Последний раз он делал запись несколько недель назад, однако он мог бы по памяти повторить то, что записывал прежде. Откуда же взялась эта фраза?
Заметки князя были посвящены прежде всего достопримечательным фактам его птицеводческой деятельности, а именно — разведению каплунов. Но фиксировались также и события из жизни замка и личные размышления.

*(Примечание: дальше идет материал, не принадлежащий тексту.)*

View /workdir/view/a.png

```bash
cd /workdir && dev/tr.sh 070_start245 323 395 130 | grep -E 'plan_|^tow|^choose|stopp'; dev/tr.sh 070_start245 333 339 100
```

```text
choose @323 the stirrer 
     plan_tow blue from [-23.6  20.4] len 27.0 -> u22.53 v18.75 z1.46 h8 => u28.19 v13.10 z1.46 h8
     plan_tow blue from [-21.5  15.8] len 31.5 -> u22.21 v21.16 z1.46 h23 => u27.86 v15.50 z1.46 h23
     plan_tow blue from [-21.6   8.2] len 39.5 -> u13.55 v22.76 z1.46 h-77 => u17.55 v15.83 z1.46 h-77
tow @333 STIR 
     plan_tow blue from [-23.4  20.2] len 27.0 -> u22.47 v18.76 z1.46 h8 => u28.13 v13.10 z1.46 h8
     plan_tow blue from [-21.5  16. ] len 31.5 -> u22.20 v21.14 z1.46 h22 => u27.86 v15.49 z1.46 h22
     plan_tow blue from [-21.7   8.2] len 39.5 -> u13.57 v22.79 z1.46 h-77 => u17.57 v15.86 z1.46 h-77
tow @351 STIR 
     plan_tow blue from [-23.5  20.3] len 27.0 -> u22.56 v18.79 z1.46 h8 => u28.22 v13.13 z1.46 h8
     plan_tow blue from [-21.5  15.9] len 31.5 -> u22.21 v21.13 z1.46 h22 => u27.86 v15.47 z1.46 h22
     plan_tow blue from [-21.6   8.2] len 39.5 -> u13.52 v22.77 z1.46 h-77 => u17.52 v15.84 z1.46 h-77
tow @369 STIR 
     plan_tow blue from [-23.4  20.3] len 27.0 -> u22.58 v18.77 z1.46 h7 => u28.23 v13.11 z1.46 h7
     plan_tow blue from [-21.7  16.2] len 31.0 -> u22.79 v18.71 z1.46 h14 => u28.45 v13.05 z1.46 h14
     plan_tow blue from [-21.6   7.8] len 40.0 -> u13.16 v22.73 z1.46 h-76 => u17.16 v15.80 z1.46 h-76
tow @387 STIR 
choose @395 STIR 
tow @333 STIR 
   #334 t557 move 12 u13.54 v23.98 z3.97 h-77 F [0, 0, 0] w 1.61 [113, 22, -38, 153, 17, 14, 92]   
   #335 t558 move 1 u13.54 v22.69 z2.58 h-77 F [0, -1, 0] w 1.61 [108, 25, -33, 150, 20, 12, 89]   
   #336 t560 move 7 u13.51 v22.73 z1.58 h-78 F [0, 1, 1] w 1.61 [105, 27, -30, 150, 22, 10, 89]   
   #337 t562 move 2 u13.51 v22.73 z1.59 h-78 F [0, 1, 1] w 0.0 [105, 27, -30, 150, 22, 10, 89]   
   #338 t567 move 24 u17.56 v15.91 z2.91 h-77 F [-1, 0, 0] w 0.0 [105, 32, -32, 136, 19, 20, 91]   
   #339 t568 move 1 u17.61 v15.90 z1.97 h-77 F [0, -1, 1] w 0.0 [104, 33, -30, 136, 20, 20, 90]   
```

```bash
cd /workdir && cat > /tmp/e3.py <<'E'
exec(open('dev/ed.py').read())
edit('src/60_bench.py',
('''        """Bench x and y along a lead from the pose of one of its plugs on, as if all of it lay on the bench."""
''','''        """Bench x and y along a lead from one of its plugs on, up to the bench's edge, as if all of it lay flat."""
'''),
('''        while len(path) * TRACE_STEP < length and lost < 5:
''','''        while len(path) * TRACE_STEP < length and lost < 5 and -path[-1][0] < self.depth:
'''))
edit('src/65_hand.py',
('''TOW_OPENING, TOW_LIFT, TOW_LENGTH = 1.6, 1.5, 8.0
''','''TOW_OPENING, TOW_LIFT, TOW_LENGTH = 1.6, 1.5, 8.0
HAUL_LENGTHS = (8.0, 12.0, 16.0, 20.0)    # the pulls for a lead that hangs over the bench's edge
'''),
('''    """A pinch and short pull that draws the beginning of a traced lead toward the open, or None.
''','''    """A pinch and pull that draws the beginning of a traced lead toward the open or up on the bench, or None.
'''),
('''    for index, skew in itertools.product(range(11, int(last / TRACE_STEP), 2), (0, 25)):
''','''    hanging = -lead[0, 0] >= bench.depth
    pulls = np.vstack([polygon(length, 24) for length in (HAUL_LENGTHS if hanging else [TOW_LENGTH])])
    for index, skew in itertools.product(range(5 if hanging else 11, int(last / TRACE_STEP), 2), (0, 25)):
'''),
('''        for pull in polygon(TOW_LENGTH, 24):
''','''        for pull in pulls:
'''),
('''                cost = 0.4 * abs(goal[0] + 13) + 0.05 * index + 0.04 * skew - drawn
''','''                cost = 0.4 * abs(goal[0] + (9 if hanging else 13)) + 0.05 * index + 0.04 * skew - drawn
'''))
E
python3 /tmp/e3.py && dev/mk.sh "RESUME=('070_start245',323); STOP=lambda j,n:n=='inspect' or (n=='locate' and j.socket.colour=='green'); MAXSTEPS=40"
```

Князь Генрих обладал превосходным чувством реальности, он свято верил в порядок, которым жил замок благодаря его, князя, воле и рачительности. Он не только знал о событиях, еще ему было знакомо ощущение привкуса — приятного или
Он знал, что к чему относится и какой дистанцией что с чем разделяется. Несмотря на глубокомысленную подоплеку всех его распоряжений, картина мира, сложившаяся в голове князя, с его идеалом круга, отдавала чем-то купеческим. По логике его дневника, должна существовать некая главная книга, книга книг, которую нельзя дописать до конца, но которая изначально дана в завершенном виде, нечто вроде предвосхищенного итога. Уж не око ли это, взирающее на князя в каждый миг его жизни? Князь вновь взялся за дневник и записал: «Своей деятельностью в качестве оскопителя петухов я продлеваю то, что пусть и не создано мною, но вверено моим заботам. Я сохраняю сотворенное тем, что генерализирую единичное — отдельного петуха, то есть превращаю его в каплуна. Таким образом, я препятствую становлению и размножению как атрибуту последнего, восстаю против всего конечного, преходящего, смертного. Я содействую тому, чтобы все было устремлено к более высокой цели, нежели нечто индивидуальное с червоточиной размельченной воли. Я отвращаю творение от ложного пути, выбранного им по младенческой прихоти. Я воссоздаю начало начал. Я первопричина и всякая живородная причина одновременно. Жизнедеятельность и пригодность такой твари, как петух, определяется поэтому не только одним Богом и не только самой тварью, и даже не отчасти Богом и отчасти тварью, но неразделимой силой Бога и твари при том условии, что творческое начало в петухе представляю я,ибо делаю из него каплуна. Относительная самостоятельность мира и его абсолютная независимость от Бога обретают во мне формулу совместимости этих противоположных принципов. Я лишаю петуха второй, живородной причины и возвращаю первоистину. Я могу обратить вспять процесс распада, обусловленный злом и чреватый обособлением, индивидуализацией, я могу совершить это хотя бы на своем птичьем дворе. А поскольку я „делаю“ петуха каплуном еще и для стола, я еще более споспешествую сохранению благ, о чем должен печься человек, ведь сам-то он конечен во всяком смысле. Сохранение мира есть „кулинарное искусство"».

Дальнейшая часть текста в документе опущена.